Dow Jones Industrial Average Spiders September 119 puts (from July 2012)

S&P 500 Spiders September 123 puts (from July 2012)

Wynn Resorts September 80 puts (from August 2012)  

Apollo Group September 24 puts (from August 2012)

Bank of America January 12.50 calls 2013 (from March 2012)



These trades are NOT recommendations.  They are trades that we like but have not added to the portfolio as an official recommendation because of market conditions or because we are waiting for better entry prices.  We try not to have more than 12-15 open trades at any one time which is why we created a Watch List.  We will not list entry prices because these stocks are on the verge of breaking out or they could sell off but these are the trades we are watching as new candidates.


AOL (AOL, $32.92, up $0.13)

September 33 calls (AOL120922C00033000, $0.80, flat)

September 32 puts (AOL120922P00032000, $0.60, down $0.10)

Thoughts:  Watch for a move below $31 to possibly play the puts while a break above $33 could be used to play another breakout.  A strangle option trade could also be created by using both options.

 Netflix (NFLX, $63.16, down $0.89)

September 72.50 calls (NFLX120922C00072500, $0.60, down $0.20)

Thoughts:  Watch for a break above $67 before going long.  A move below $62.50 would be bearish.

Fusion-io (FIO, $29.12, up $0.13)

September 32 calls (FIO120922C00032000, $0.65, down $0.05)

Thoughts:  A break above $30 might get us back in these call options to play a run to $32.  A move below $27 would be bearish.

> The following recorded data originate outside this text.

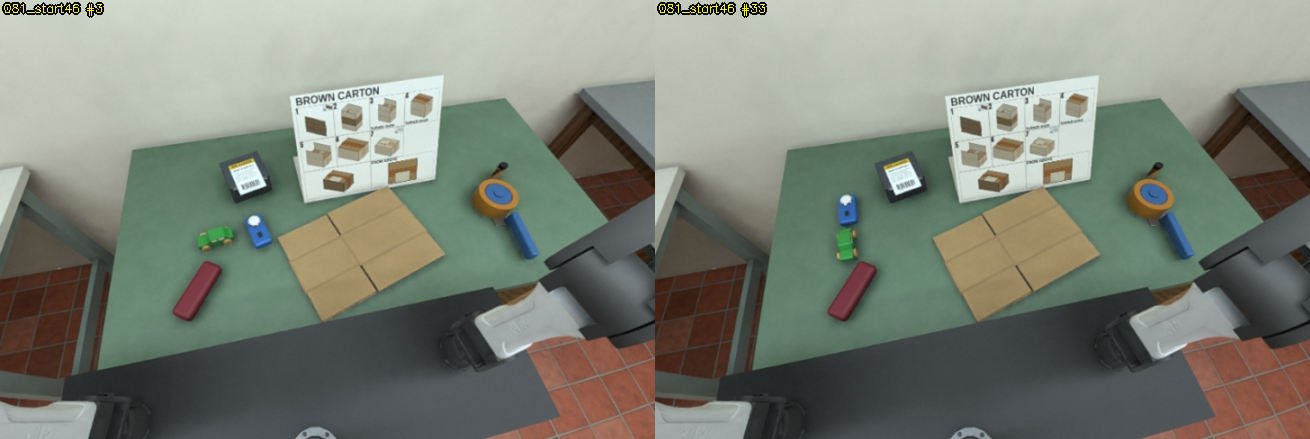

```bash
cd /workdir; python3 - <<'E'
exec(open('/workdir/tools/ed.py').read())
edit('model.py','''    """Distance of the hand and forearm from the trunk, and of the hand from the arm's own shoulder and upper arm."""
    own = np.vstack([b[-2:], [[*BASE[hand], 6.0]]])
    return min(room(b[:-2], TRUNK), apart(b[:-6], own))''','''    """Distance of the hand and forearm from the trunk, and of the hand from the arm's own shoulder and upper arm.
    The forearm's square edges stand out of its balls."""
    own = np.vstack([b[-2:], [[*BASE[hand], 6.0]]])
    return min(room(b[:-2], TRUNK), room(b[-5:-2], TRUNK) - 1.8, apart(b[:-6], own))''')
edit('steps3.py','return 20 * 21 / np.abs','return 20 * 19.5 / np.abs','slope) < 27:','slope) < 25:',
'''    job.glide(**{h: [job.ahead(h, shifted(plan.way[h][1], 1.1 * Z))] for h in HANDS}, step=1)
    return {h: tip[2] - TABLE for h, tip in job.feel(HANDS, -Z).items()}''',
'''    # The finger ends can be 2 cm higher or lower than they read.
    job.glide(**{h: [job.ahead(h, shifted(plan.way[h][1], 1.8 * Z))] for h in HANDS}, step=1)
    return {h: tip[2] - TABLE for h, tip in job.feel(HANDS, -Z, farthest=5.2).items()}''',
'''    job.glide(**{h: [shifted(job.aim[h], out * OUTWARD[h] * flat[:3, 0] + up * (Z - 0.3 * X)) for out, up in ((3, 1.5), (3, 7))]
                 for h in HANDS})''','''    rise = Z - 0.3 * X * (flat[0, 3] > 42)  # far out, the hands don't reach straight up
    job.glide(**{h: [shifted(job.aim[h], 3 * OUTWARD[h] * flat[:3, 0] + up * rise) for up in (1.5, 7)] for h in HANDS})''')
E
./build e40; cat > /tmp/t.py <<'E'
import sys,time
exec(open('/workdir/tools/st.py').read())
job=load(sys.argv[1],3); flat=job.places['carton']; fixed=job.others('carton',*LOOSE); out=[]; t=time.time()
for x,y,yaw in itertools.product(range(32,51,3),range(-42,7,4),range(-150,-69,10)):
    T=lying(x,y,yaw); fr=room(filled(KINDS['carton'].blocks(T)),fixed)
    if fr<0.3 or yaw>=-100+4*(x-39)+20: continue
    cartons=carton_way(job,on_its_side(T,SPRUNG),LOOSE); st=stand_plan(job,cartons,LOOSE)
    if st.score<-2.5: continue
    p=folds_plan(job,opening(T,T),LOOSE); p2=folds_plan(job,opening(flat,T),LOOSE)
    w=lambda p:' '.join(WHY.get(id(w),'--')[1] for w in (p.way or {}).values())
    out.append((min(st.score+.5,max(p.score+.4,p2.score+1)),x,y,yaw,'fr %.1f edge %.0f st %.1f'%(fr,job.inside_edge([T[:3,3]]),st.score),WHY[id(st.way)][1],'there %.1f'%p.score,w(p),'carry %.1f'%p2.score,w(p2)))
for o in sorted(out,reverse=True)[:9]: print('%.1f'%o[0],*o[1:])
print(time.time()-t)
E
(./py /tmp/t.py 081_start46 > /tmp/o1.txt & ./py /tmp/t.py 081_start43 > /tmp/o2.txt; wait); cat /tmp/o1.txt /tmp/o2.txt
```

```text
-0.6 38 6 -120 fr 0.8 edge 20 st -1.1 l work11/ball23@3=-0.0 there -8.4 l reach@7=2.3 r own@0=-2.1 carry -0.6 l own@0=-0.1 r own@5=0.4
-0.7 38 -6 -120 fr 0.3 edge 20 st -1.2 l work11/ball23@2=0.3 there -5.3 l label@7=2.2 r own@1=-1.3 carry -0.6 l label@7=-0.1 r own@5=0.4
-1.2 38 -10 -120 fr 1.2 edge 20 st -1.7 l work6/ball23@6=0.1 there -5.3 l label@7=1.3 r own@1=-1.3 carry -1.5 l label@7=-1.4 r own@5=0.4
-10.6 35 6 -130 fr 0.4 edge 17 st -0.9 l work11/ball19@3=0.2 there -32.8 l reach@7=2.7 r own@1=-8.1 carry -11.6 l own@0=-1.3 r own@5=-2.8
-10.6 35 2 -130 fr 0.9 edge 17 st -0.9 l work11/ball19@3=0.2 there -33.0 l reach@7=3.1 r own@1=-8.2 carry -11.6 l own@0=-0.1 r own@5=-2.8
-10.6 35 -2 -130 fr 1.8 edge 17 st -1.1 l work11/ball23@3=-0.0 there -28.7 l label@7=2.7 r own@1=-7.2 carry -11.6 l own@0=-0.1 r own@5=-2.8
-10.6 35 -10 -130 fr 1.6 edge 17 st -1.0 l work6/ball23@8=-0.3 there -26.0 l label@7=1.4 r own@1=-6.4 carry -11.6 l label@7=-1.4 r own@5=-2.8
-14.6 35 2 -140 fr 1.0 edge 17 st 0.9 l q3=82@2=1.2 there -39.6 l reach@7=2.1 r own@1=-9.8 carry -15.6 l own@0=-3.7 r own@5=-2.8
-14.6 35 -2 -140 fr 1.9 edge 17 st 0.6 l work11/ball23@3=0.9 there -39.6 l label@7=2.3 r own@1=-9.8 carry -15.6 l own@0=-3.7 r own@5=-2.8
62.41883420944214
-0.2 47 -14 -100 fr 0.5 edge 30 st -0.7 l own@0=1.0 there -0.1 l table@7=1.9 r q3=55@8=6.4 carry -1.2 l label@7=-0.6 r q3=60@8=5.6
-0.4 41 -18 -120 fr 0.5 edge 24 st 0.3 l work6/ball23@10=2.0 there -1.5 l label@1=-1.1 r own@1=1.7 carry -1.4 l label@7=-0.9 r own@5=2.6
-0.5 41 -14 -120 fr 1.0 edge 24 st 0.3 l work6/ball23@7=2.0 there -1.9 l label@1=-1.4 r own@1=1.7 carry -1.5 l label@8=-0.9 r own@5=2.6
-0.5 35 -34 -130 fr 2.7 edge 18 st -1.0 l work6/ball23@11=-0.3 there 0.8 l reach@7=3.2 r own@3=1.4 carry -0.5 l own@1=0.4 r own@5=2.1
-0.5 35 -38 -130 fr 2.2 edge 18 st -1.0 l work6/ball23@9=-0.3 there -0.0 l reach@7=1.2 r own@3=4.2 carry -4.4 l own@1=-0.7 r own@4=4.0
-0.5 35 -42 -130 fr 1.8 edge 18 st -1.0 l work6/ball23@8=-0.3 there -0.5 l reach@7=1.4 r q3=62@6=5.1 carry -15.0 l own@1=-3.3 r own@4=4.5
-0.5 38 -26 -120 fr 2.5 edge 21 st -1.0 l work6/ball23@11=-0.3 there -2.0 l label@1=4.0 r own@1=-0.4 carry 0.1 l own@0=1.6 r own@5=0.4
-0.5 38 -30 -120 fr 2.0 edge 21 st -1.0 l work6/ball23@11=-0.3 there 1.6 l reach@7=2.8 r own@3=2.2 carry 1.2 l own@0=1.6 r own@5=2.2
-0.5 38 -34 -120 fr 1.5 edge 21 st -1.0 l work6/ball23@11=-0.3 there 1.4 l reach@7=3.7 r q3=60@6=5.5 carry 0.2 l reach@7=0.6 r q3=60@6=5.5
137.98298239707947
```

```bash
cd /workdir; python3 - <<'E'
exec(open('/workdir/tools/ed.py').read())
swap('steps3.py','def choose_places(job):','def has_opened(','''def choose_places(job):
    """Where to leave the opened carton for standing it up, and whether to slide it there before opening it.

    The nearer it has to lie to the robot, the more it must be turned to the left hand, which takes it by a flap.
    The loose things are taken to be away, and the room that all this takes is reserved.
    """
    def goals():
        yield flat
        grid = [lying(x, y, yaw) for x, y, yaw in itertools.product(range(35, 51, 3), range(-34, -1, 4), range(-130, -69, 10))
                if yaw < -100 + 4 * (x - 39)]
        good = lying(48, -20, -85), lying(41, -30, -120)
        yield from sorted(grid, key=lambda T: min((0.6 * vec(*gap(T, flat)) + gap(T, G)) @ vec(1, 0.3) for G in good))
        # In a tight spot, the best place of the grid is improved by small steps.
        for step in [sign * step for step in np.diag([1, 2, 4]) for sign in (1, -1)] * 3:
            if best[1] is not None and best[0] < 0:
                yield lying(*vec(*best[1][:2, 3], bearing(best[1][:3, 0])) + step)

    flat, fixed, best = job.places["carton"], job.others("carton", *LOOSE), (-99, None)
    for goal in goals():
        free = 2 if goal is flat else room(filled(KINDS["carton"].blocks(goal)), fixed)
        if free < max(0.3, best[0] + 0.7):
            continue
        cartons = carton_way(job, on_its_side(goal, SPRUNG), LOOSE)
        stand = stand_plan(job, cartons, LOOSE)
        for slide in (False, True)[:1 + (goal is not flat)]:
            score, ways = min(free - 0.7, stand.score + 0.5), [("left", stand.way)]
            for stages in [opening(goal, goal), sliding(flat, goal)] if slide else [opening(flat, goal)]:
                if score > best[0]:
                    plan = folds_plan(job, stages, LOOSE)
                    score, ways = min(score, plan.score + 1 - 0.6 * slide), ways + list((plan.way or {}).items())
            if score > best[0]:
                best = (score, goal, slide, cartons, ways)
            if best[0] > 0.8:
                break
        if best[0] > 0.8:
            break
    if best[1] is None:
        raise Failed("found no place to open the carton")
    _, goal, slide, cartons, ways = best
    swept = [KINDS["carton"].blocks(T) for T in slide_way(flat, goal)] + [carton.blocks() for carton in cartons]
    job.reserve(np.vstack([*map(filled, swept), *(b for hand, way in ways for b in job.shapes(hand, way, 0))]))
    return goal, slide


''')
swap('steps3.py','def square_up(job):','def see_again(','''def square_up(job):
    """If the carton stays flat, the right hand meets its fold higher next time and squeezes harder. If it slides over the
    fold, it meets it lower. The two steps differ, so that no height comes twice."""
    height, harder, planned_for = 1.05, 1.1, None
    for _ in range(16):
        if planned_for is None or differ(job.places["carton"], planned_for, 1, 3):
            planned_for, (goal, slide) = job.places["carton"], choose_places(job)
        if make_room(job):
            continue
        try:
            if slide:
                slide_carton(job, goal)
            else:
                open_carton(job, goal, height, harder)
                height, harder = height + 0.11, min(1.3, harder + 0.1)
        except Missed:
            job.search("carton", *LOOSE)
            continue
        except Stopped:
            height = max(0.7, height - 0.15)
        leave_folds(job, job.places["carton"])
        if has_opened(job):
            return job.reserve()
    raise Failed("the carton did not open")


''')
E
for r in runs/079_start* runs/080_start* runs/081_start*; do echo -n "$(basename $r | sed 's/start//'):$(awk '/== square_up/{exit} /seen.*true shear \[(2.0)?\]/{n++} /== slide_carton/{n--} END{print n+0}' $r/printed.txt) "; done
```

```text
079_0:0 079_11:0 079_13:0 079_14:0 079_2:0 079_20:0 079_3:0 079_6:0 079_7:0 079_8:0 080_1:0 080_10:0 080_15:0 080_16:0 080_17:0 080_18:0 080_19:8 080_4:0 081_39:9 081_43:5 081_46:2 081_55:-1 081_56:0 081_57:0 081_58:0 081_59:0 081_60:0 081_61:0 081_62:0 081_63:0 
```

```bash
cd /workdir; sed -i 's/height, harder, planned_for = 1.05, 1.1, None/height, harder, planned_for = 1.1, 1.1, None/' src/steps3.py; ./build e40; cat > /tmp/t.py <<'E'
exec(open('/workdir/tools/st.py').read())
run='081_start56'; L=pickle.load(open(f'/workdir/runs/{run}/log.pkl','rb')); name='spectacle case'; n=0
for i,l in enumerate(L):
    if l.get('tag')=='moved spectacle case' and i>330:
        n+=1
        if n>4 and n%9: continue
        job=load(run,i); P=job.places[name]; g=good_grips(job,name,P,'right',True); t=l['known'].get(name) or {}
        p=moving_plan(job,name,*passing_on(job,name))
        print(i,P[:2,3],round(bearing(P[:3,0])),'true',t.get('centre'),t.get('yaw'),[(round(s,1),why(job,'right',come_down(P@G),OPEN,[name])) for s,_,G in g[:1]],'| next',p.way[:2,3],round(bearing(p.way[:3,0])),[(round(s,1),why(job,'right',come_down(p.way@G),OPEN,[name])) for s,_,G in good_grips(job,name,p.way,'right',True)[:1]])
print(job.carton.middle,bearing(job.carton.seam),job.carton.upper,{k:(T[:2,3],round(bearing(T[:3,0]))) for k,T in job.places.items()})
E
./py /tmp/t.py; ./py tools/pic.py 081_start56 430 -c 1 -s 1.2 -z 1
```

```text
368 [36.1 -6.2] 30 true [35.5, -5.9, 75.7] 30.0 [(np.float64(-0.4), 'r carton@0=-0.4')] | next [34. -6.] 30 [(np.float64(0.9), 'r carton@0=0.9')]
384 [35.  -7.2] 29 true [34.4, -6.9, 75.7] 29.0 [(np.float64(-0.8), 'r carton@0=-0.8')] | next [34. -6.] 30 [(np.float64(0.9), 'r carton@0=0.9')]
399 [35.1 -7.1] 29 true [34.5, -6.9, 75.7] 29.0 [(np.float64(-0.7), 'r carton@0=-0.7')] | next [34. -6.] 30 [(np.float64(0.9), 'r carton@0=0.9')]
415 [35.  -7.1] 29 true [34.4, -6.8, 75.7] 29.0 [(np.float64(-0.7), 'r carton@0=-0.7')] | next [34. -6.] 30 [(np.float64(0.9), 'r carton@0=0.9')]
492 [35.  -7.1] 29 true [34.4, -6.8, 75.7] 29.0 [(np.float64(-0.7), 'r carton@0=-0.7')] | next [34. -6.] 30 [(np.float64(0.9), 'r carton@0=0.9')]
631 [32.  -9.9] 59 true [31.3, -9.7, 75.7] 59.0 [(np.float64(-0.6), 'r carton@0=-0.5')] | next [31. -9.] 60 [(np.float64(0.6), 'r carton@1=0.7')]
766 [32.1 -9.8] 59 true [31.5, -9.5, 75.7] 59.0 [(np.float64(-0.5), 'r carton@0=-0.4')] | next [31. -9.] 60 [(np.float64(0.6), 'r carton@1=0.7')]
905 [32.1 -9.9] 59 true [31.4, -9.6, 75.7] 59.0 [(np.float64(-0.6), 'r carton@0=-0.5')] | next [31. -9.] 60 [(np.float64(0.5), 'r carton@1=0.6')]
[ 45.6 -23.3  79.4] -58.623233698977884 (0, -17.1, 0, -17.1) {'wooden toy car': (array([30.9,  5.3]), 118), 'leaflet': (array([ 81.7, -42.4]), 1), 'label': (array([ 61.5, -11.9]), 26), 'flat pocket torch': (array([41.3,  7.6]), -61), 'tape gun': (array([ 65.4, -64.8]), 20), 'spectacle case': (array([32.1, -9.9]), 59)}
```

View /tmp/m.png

Broadcom (BRCM, $35.35, up $0.14)

September 36 calls (BRCM120922C00036000, $0.70, up $0.05)

September 33 puts (BRCM120922P00032000, $0.40, down $0.05)

Thoughts:  The 52-week high is $39.66.  We would wait until shares clear $36 before going long and on a break below $34 we might look to go short.

Akamai Technologies (AKAM, $37.10, down $0.03)

September 38 calls (AKAM120922C00038000, $0.90, flat)

November 45 calls (AKAM121117C00045000, $0.70, flat)

January 45 calls (AKAM130119C00045000, $1.25, flat)

Action:  A close below $37 would be bearish and could get $35 in play while a break above $38-$39 could send shares into blue-sky territory.